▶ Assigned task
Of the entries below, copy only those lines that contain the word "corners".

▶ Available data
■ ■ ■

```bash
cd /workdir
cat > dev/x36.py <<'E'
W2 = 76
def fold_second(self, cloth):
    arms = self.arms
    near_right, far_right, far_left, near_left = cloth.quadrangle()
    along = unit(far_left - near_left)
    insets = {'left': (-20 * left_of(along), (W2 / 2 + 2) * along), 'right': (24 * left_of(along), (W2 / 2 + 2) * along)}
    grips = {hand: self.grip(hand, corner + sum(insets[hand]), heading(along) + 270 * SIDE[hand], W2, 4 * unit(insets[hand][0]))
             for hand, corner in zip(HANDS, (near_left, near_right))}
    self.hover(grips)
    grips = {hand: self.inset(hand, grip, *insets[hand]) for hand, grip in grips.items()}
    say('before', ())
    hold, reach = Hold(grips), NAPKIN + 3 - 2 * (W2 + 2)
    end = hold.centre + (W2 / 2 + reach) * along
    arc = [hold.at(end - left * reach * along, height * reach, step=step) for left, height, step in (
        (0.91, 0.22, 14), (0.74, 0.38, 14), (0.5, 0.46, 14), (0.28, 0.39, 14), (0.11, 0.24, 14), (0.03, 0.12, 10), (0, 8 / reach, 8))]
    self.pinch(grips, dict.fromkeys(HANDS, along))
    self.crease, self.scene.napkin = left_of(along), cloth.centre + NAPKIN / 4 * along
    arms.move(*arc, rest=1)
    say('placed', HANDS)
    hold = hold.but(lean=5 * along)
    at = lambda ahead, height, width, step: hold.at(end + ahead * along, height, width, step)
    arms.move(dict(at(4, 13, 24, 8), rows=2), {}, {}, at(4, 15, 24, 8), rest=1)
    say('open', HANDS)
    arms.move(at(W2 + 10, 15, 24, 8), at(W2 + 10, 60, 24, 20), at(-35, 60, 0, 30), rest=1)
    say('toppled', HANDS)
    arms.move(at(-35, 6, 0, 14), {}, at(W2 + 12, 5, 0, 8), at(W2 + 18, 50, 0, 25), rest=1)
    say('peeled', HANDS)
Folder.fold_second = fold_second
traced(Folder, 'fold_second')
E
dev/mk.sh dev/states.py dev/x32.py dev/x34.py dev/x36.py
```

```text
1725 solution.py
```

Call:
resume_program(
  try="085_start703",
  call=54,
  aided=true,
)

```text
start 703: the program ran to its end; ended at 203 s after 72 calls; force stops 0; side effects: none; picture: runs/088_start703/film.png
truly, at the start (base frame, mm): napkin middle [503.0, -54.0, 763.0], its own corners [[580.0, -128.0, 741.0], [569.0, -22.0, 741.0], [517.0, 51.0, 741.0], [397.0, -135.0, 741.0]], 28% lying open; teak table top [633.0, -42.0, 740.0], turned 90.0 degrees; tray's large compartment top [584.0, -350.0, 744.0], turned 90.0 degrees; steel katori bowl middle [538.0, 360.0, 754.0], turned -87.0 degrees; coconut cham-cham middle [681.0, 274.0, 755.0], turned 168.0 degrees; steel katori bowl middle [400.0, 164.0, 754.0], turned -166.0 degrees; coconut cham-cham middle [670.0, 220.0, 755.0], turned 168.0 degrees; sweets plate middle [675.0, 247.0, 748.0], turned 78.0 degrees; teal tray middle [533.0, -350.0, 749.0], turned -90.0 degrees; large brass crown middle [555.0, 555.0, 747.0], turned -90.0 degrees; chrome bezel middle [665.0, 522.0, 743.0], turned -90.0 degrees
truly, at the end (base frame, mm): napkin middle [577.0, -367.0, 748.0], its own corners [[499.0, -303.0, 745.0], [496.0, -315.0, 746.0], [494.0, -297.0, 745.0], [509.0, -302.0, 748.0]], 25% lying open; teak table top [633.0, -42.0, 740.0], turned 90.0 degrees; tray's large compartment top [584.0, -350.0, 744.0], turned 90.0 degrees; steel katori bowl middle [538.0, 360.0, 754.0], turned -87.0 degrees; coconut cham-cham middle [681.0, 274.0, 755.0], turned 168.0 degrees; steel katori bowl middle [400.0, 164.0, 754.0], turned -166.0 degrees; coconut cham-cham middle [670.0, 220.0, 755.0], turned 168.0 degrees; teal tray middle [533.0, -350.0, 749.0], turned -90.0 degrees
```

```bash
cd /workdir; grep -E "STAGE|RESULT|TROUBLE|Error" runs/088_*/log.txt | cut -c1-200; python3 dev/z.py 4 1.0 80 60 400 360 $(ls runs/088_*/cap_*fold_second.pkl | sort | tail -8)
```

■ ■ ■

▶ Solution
truly, at the start (base frame, mm): napkin middle [503.0, -54.0, 763.0], its own corners [[580.0, -128.0, 741.0], [569.0, -22.0, 741.0], [517.0, 51.0, 741.0], [397.0, -135.0, 741.0]], 28% lying open; teak table top [633.0, -42.0, 740.0], turned 90.0 degrees; tray's large compartment top [584.0, -350.0, 744.0], turned 90.0 degrees; steel katori bowl middle [538.0, 360.0, 754.0], turned -87.0 degrees; coconut cham-cham middle [681.0, 274.0, 755.0], turned 168.0 degrees; steel katori bowl middle [400.0, 164.0, 754.0], turned -166.0 degrees; coconut cham-cham middle [670.0, 220.0, 755.0], turned 168.0 degrees; sweets plate middle [675.0, 247.0, 748.0], turned 78.0 degrees; teal tray middle [533.0, -350.0, 749.0], turned -90.0 degrees; large brass crown middle [555.0, 555.0, 747.0], turned -90.0 degrees; chrome bezel middle [665.0, 522.0, 743.0], turned -90.0 degrees
truly, at the end (base frame, mm): napkin middle [577.0, -367.0, 748.0], its own corners [[499.0, -303.0, 745.0], [496.0, -315.0, 746.0], [494.0, -297.0, 745.0], [509.0, -302.0, 748.0]], 25% lying open; teak table top [633.0, -42.0, 740.0], turned 90.0 degrees; tray's large compartment top [584.0, -350.0, 744.0], turned 90.0 degrees; steel katori bowl middle [538.0, 360.0, 754.0], turned -87.0 degrees; coconut cham-cham middle [681.0, 274.0, 755.0], turned 168.0 degrees; steel katori bowl middle [400.0, 164.0, 754.0], turned -166.0 degrees; coconut cham-cham middle [670.0, 220.0, 755.0], turned 168.0 degrees; teal tray middle [533.0, -350.0, 749.0], turned -90.0 degrees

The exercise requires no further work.